I could tell Syrie was trying to muffle her sounds, and I was sure her head was turned, her mouth in her pillow. I imagined her pulling the edge of it up with one hand in an attempt to stifle the growing intensity of her passion. If so, she removed the pillow long enough to whisper something to him. I couldn’t understand much, but from the tone, she was concerned about waking me. Braylar responded, and I heard him clearly this time, “Fear not-he sleeps like the dead tonight.” She whispered something else in return, and he replied, “He’s sotted, I swear.” There was another movement, and I heard her cry out sharply, whatever momentary concern she might have had overcome with lust.

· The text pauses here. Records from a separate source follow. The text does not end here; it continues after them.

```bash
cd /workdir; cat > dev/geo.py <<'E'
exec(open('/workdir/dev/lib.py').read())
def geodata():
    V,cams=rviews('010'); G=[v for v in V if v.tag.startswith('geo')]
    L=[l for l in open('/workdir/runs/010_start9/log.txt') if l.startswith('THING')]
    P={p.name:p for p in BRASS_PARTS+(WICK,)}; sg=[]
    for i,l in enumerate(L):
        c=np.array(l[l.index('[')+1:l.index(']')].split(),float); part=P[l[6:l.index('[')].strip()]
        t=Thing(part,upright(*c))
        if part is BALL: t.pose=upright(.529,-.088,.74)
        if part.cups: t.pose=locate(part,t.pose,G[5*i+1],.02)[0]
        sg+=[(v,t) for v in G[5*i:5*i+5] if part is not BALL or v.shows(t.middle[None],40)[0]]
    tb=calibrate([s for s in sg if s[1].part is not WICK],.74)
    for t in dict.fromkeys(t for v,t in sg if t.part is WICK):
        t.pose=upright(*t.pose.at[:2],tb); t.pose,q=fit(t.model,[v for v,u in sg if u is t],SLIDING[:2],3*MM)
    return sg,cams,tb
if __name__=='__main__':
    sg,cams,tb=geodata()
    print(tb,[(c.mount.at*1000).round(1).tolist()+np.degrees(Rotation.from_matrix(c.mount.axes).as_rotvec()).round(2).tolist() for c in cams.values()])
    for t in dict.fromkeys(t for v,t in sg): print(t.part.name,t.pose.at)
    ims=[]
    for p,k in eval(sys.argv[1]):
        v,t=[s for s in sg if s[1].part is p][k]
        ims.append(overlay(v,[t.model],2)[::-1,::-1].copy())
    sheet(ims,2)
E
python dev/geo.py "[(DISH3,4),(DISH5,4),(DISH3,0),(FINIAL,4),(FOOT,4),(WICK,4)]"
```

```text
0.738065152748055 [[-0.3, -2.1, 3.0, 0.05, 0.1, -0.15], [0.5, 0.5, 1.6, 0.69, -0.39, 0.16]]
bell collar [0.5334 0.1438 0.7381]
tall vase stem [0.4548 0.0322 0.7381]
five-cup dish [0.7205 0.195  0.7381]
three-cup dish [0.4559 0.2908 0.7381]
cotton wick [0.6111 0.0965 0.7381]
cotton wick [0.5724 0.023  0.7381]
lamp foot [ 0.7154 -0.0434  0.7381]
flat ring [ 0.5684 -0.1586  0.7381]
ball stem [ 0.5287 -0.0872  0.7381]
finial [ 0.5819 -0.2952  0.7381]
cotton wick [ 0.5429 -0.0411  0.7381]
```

Still, her small show of modesty and consideration for what she believed to a sleeping man shamed me still further. But it still didn’t cool my heated blood. The slats groaned, and I heard him shift his weight-was he mounting her now? had she succumbed and spread her legs to accept him? — she moaned her muffled moans anew and I was sure I had my answer. Feeling torn in my two directions, I twisted my blanket in my hands and balled it into my fists, closing my eyes as tightly as I could, trying to think of the look of pain on Syrie’s brother’s face as he was mocked by the soldiers, the look on the soldier’s face as Braylar had a blade to his throat. But these were fleeting, and couldn’t distract me from the two bodies joining only a few feet away from me. I simultaneously wanted to touch myself to release the growing ache in my stomach and to scream, “I’m here!”
But I did neither and then something surprising occurred. I heard Syrie say “No.” Braylar continued groaning-was his head buried in her hair? were his hands locked in hers? was he kneading her flesh? — and she repeated herself more loudly, “No, I can’t do this.”
I still heard their bodies slapping together with the same pace, and Braylar replied through gritted teeth, “You can, Syrie, yes, yes, yes you can.”
She said “I won’t,” loud enough that if I hadn’t already been awake her protests would’ve changed that. The slapping of skin on skin stopped then, and I heard nothing more but their heavy breathing for a few moments. I was afraid the captain was going to force himself on her, but the next thing I heard was feet hitting the wooden floor soundly. Braylar said, “Get out.” Followed by silence. Then, more loudly, “Out with you! Get dressed and go. Now.”
I imagined her holding the blanket up to her chin, her face flushed with fleeting lust and confusion. Barely above a whisper, she said, “Please. Don’t be angry. It’s just, well, were we alone and all, I’d-”
He laughed, “You grow suddenly shy in the middle of fucking a stranger because there’s an audience? No. Get out.”
I heard her shift her weight, perhaps rolling onto one elbow, touching his shoulder or his elbow, saying, “This doesn’t mean-”
But again, he didn’t let her finish. “It’s a simple word. There’s no mistaking its meaning. Much like the word ‘no.’ Out.” Whatever fire she might have still felt went out as surely as if he’d pissed on it. Which was ironic, considering what happened next. I heard him stand and take a few hesitant steps. The sound of metal rattling on the wood. A few seconds later, the sound of liquid hitting the metal. In the silence, it sounded like thunder or battle.